A federal court must accord state court judgments the same preclusive effect as other courts within that state. See U.S. Const. art. IV, § 1; Brooks v. Giuliani, 84 F.3d 1454, 1463 (2d Cir.), cert. denied sub nom. Brooks v. Pataki, 136 L. Ed. 2d 375, 117 S. Ct. 480 (1996); Burgos v. Hopkins, 14 F.3d 787, 790 (2d Cir. 1994). Under New York law, the transactional approach to res judicata bars "a later claim arising out of the same factual grouping as an earlier litigated claim even if the later claim is based on different legal theories or seeks dissimilar or additional relief." Burgos, 14 F.3d at 790; see also Brooks, 84 F.3d at 1463.
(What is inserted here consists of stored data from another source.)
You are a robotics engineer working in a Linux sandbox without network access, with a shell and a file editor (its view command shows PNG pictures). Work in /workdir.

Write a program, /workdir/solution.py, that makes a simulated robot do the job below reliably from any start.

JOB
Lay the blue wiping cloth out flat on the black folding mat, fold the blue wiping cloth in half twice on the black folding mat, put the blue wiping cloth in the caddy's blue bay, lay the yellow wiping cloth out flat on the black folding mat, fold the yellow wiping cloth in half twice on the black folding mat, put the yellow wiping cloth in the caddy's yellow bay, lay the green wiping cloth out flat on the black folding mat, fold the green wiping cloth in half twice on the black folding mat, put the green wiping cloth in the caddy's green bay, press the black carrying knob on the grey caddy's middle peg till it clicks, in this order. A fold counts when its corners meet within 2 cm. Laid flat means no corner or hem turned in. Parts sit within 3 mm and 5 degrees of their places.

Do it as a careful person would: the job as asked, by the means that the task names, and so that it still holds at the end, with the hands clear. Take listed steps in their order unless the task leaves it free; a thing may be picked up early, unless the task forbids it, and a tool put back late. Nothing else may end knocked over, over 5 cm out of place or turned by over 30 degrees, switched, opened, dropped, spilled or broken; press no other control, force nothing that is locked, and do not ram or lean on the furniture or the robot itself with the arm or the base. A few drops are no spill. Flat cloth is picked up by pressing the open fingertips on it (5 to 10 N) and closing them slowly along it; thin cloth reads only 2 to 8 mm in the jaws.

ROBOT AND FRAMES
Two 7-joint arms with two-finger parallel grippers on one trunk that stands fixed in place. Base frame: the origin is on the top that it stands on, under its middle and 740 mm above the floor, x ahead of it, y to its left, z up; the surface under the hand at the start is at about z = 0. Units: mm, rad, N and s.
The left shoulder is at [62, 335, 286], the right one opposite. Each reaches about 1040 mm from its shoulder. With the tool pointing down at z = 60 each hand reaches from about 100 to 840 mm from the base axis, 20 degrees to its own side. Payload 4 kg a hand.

Plaintiff Hennessy argues that res judicata does not bar this action because the order dismissing his state court complaint was not a final judgment, but rather a non-final order that affects final judgment and may, but need not, be appealed until after final judgment has been entered. See N.Y. C.P.L.R. § 5501(a)(1). He does not dispute that if Justice Gammerman's decision was sufficiently final it would bar the present action that seeks to recover the same benefits in this Court as he sought in New York State court, although under a different theory. He argues that the pendency of Local 18A's counterclaim against him prevented the dismissal of his claim against Local 18A from becoming a final judgment. Hennessy's argument confuses the distinction between finality for purposes of res judicata and finality for purposes of appeal.
The requirement of finality for purposes of res judicata does not necessarily mean a final judgment in an action. See Bannon v. Bannon, 270 N.Y. 484, 489, 1 N.E.2d 975 (1936). As explained by the New York Court of Appeals,
[The words 'final judgment'] may include any judicial decision upon a question of fact or law which is not provisional and subject to change and modification in the future by the same tribunal.... The essential element of a conclusive adjudication is finality of the proceedings. A judicial decision can constitute a conclusive adjudication of [a] question of fact or law only when rendered in a proceeding in which a court had jurisdiction to render an irrevocable and final decision upon such question. 'The effect of an adjudication ... must always depend upon the nature of the proceeding.' Everett v. Everett, 180 N.Y. 452, 461, 73 N.E. 231, 233.... The test then is not the form of the decision, but the nature of the proceedings in which the adjudication is made.